Приходится признать, что изучение мифов приводит нас к противоречивым заключениям. В мифе все может быть; кажется, что последовательность событий в нем не подчиняется правилам логики и нарушает закон причинности. Любой субъект может иметь здесь любой предикат, любые мыслимые связи возможны. И при этой кажущейся произвольности одни и те же мифы с теми же отличительными чертами и зачастую с теми же подробностями встречаются во многих областях земного шара. Встает вопрос: если содержание мифов абсолютно случайно, как объяснить их сходство в разных местах Земли? Можно надеяться найти решение только в том случае, если мы четко осознаем, что миф противоречив по сути своей. Это противоречие похоже на то, которое обнаружили первые философы, заинтересовавшиеся языком. Для того чтобы лингвистика оформилась как наука, пришлось сначала разобраться с этим вопросом. Древние философы подходили к языку так, как мы подходим сегодня к мифологии. Они подметили, что в каждом языке определенные сочетания звуков соответствуют определенным значениям, и безуспешно пытались понять, какая внутренняя необходимость объединяет эти значения и эти звуки. Усилия были напрасны, потому что одни и те же звуки в разных языках связаны с разными значениями. Противоречие разрешилось только тогда, когда было замечено, что значащая функция в языке связана не с самими звуками, а со способом их сочетания между собой.

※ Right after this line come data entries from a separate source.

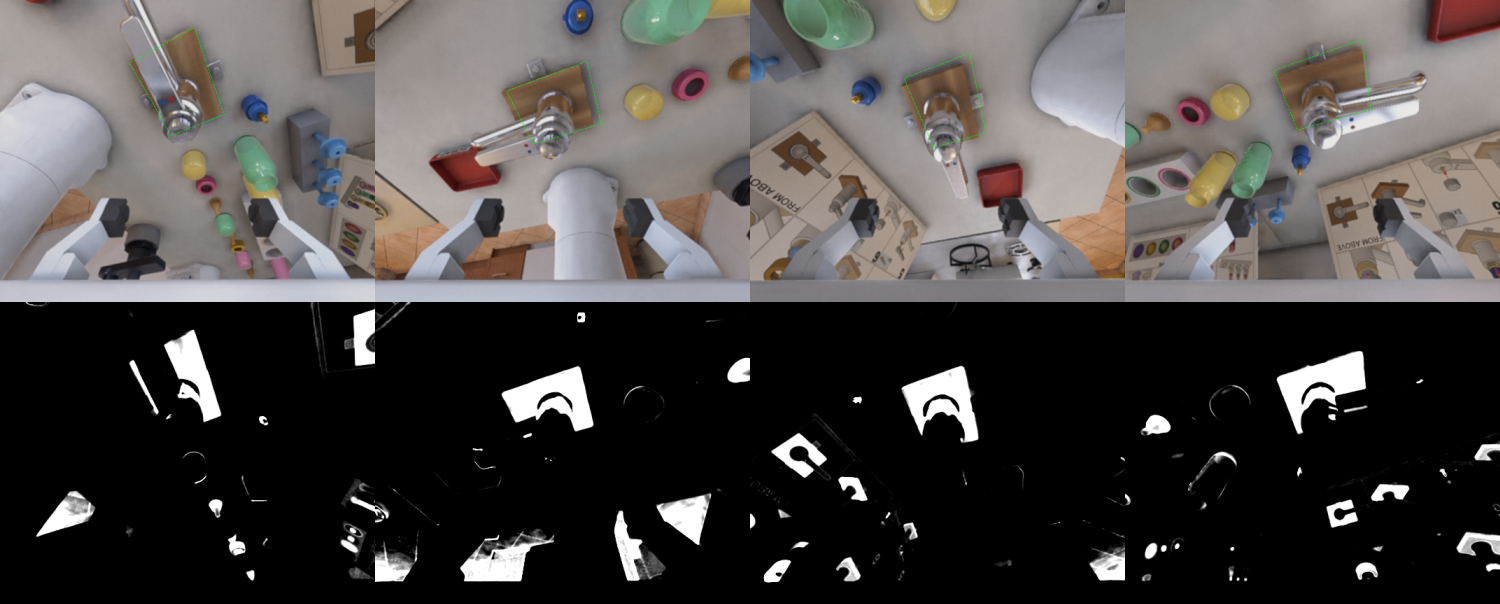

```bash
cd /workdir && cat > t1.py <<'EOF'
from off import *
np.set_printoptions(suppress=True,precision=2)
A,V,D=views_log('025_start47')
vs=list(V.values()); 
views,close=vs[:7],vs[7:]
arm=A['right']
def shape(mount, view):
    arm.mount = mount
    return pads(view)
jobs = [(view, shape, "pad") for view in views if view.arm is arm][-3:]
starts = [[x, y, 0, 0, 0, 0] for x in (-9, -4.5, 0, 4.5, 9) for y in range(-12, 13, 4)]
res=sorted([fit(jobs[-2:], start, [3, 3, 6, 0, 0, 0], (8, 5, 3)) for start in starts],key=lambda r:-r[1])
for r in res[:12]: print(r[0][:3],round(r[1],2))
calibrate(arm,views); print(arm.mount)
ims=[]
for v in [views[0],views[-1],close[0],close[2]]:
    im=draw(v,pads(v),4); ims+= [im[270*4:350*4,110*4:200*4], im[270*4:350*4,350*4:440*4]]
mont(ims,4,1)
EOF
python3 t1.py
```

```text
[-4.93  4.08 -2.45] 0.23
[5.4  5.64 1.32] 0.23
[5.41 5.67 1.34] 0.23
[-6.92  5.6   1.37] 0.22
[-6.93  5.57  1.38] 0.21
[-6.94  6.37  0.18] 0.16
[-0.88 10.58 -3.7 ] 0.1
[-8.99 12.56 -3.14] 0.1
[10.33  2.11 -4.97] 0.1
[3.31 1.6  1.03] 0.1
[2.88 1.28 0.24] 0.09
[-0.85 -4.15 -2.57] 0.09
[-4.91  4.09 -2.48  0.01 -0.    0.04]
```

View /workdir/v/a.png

Многие недавно появившиеся теории мифа впадают в то же заблуждение. По Юнгу, значение связано с определенными мифологическими темами, которые он назвал архетипами{119}. Это рассуждение напоминает известное заблуждение философов, занимавшихся языком. Они долгое время считали[57], что различные звуки благодаря внутренне присущим им свойствам передают то или иное значение: так, «текучие» полугласные якобы должны вызвать представление о соответствующем состоянии материи, открытые гласные по преимуществу включаются в состав имен, обозначающих предметы большие, громоздкие, тяжелые или звонкие{120} и т. д. Соссюровский принцип произвольного характера лингвистических знаков, конечно, нуждается в пересмотре и поправках [193; см. также наст, изд., гл. V], но, пожалуй, любой лингвист признает, что этот принцип когда-то открыл новую эпоху в истории лингвистической мысли.

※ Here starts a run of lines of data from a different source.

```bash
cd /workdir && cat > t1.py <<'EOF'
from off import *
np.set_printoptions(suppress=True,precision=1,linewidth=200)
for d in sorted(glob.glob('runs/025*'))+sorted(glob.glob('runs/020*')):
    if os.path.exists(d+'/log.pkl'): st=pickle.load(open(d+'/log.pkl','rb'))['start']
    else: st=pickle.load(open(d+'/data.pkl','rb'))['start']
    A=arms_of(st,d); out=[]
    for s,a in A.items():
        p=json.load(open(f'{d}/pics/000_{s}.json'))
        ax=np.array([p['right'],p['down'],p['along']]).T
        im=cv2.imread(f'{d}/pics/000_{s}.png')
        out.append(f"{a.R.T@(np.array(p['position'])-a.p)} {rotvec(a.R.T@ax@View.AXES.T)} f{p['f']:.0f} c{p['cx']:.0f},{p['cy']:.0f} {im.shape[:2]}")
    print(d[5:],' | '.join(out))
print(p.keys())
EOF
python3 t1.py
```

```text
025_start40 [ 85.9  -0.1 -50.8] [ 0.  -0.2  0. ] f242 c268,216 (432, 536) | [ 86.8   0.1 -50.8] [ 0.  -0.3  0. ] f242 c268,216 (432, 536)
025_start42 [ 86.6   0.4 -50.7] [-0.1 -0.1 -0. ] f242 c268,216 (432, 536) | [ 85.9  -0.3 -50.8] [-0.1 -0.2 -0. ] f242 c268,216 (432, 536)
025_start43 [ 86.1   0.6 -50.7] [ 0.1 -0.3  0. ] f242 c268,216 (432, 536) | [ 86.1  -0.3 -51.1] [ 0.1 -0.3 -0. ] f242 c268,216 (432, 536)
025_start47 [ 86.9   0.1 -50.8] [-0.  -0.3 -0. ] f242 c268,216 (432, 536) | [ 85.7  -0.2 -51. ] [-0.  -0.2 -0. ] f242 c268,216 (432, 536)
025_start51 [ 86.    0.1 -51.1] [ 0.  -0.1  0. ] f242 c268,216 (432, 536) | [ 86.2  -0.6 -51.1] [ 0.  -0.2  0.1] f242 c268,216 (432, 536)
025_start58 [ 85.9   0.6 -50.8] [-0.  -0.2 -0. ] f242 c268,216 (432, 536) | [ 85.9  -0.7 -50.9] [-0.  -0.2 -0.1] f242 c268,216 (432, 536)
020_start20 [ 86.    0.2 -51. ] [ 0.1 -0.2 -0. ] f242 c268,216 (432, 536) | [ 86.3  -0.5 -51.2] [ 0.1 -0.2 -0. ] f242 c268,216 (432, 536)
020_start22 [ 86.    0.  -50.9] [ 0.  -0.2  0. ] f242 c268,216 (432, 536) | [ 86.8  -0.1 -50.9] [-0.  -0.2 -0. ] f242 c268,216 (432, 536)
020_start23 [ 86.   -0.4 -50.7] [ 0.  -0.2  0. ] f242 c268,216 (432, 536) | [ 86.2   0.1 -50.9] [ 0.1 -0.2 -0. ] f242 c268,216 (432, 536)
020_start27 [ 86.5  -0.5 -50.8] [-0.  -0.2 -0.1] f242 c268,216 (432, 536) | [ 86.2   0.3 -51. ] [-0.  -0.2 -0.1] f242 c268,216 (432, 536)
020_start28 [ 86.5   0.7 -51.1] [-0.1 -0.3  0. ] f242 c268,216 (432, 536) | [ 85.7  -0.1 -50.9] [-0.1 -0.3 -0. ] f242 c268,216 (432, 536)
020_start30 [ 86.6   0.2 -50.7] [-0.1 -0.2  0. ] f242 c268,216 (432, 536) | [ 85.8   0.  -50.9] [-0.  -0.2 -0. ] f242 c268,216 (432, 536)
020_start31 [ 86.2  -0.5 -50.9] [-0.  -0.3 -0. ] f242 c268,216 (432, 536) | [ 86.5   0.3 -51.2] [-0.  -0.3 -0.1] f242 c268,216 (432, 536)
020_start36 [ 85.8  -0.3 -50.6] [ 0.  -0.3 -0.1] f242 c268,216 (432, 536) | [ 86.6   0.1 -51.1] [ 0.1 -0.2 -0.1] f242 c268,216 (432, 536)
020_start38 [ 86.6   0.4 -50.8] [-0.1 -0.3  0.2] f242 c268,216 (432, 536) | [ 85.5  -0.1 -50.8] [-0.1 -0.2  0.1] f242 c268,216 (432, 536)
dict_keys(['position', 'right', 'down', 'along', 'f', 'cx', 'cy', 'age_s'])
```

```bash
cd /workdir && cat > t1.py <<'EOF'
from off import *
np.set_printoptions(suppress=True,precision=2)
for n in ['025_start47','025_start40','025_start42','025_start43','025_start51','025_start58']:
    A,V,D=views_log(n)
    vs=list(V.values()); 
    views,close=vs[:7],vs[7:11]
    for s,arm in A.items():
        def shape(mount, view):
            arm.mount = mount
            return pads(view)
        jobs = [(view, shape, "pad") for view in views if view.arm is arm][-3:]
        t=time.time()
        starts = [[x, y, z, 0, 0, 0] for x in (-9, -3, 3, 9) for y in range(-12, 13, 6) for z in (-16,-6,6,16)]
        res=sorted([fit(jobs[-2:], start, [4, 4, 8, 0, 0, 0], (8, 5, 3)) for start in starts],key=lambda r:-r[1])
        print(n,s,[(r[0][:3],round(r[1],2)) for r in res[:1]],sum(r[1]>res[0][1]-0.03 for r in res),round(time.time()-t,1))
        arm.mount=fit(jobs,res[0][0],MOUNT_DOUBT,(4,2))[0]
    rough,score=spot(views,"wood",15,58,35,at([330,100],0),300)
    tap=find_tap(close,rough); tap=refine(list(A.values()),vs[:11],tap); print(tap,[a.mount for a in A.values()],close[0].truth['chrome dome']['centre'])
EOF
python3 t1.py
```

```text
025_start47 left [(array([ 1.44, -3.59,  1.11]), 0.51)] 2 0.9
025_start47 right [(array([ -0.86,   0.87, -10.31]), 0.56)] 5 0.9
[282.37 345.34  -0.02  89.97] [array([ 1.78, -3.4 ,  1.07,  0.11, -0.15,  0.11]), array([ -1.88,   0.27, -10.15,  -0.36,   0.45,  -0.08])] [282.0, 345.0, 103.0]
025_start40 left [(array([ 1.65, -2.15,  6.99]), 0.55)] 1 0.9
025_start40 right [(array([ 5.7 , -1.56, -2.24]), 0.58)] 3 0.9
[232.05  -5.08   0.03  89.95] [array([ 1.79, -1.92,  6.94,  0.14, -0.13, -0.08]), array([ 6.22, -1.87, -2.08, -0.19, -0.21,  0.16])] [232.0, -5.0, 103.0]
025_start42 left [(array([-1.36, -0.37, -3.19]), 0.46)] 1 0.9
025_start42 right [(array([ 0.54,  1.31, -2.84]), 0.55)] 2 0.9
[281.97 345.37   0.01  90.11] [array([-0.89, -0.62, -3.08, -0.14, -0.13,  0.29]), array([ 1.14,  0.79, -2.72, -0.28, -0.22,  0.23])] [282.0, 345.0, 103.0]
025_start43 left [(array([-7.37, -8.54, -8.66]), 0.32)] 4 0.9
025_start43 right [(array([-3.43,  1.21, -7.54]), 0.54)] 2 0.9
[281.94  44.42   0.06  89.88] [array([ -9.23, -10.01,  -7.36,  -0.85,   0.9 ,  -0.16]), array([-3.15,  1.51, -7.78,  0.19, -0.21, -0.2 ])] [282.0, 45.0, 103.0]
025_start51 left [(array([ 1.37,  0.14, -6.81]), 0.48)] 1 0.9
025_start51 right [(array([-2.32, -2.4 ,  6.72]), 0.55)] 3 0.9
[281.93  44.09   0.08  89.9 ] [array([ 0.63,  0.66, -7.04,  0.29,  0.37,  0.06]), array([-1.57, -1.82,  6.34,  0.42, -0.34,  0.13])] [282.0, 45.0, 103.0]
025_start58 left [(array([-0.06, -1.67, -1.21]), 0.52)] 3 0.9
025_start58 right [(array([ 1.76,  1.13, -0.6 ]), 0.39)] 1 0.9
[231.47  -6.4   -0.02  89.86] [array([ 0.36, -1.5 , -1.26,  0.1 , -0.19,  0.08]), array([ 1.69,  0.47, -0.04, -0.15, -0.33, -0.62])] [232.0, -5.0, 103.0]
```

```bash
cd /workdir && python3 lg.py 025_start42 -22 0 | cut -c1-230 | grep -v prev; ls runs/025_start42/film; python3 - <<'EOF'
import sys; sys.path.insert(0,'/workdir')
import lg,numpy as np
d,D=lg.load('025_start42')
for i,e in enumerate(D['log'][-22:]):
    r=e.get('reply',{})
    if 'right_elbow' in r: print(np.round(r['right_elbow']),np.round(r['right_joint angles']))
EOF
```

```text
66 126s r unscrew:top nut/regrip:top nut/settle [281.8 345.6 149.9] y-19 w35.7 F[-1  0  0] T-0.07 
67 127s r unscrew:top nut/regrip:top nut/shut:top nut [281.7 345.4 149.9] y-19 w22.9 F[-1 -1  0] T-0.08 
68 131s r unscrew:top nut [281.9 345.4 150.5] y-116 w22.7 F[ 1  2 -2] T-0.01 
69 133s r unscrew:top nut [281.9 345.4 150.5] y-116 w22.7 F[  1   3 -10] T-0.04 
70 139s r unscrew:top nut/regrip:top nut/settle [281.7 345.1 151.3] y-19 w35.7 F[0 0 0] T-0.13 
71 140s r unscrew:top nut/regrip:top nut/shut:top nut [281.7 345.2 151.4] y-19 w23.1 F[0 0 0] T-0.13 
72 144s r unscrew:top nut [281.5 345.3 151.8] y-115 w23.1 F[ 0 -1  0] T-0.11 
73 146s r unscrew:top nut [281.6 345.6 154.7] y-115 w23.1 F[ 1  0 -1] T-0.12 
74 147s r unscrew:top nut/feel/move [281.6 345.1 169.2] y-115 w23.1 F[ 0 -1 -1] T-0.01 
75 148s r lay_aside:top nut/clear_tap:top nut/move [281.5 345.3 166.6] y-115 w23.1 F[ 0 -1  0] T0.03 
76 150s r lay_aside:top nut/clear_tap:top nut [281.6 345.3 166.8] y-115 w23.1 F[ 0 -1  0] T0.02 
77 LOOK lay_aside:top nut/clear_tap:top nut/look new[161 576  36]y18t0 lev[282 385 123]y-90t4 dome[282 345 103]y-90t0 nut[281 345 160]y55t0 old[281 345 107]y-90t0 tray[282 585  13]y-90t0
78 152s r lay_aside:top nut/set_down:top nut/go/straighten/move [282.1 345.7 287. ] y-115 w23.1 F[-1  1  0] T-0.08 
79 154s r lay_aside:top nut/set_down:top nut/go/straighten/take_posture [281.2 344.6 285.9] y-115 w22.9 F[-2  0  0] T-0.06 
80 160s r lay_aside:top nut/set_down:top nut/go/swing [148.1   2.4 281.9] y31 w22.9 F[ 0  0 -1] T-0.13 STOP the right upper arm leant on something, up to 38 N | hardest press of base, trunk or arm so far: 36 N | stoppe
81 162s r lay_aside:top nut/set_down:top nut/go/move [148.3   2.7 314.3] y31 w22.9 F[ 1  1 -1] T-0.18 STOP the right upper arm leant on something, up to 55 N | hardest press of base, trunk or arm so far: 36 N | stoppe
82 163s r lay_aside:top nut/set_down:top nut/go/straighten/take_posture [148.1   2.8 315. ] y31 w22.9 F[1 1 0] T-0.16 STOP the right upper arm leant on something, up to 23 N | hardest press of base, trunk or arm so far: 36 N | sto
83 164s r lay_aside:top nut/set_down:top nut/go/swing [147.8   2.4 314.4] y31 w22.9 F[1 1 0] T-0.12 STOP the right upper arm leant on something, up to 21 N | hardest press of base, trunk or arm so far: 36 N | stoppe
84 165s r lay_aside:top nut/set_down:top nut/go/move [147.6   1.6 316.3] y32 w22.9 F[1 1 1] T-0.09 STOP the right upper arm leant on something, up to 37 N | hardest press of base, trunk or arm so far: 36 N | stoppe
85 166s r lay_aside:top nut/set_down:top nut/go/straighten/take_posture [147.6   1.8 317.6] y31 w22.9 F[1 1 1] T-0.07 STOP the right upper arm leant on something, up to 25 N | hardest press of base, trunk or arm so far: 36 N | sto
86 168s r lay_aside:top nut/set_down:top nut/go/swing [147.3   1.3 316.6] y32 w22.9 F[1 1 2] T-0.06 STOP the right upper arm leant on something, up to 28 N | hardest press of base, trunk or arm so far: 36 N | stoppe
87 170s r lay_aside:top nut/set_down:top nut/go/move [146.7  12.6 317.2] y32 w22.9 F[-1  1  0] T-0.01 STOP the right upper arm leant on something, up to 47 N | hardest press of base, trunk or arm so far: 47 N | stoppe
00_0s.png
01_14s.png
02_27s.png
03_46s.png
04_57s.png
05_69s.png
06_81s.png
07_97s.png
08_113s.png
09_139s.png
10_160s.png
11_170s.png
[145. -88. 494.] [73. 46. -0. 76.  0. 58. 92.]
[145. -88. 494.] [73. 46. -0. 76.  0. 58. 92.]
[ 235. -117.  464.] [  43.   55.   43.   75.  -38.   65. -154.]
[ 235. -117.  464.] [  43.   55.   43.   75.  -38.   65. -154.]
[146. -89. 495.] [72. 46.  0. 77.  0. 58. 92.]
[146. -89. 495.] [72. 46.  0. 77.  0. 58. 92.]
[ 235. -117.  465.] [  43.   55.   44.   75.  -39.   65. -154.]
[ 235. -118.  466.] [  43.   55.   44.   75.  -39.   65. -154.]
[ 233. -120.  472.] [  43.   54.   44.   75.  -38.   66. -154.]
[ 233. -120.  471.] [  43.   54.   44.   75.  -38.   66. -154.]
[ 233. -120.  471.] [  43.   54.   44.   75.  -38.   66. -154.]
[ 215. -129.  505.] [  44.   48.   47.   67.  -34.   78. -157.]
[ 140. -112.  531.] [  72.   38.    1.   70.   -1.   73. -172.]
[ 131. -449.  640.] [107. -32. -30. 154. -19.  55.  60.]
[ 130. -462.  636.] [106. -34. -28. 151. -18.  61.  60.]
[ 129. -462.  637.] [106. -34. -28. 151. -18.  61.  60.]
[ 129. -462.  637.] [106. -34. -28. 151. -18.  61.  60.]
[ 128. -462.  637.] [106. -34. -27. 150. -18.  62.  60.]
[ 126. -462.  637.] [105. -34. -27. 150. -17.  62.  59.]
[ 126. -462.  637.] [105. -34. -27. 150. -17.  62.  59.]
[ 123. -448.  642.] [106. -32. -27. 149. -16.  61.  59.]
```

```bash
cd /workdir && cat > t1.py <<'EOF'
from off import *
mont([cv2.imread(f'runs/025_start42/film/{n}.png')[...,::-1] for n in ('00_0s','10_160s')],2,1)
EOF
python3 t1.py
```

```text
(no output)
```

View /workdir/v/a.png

Недостаточно только провести сравнение современного положения в мифологии с состоянием лингвистики донаучного периода. Если мы этим ограничимся, мы только рискуем попасть из одной трудной ситуации в другую. Сопоставление мифа с языком ничего не решает: миф есть составная часть языковой деятельности; он передается словами, он целиком входит в сферу высказывания.
Чтобы понять специфический характер мифологического мышления, мы должны признать, что миф есть одновременно и внутриязыковое и внеязыковое явление. Подобная трудность встречается и в лингвистике: язык включает в себя различные уровни. Проводя различие между языком и речью, Соссюр показал, что язык можно рассматривать в двух взаимодополняющих аспектах — структурном и статистическом: язык обратим во времени, а речь во времени необратима{121}. Но если возможно выделить в языке два вышеназванных уровня, то нет ничего невероятного в том, что нам удастся найти и третий.
Мы только что дали определение языка и речи через временные системы, к которым они соответственно относятся. Миф также использует третью временную систему, которая сочетает в себе свойства обеих названных временных систем. Миф всегда относится к событиям прошлого: «до сотворения мира» или «в начале времен» — во всяком случае, «давным-давно»{122}. Но значение мифа состоит в том, что эти события, имевшие место в определенный момент времени, существуют вне времени.
Миф объясняет в равной мере как прошлое, так и настоящее и будущее. Чтобы понять эту многоплановость, лежащую в основе мифов, обратимся к сравнению. Ничто не напоминает так мифологию, как политическая идеология. Быть может, в нашем современном обществе последняя просто заменила первую. Итак, что делает историк, когда он упоминает о Великой французской революции? Он ссылается на целый ряд прошедших событий, отдаленные последствия которых, безусловно, ощущаются и нами, хотя они дошли до нас через целый ряд промежуточных необратимых событий. Но для политика и для тех, кто его слушает, французская революция соотносится с другой стороной действительности: эта последовательность прошлых событий остается схемой, сохраняющей свою жизненность и позволяющей объяснить общественное устройство современной Франции, его противоречия и предугадать пути его развития. Вот как об этом сказал Мишле, одновременно и историк, и политический мыслитель: «В тот день все было возможно… Будущее стало настоящим. Иначе говоря, времени больше не было, была вспышка вечности» [672, т. IV, с. 1 (цит. по 666, с. 273)]. Эта двойственная структура, одновременно историческая и внеисторическая, объясняет, каким образом миф может одновременно соотноситься и с речью (и в качестве таковой подвергаться анализу), и с языком (на котором он излагается). Но сверх того он имеет еще и третий уровень, на котором его можно рассматривать как нечто абсолютное. Этот третий уровень также имеет лингвистическую природу, но отличную от двух первых.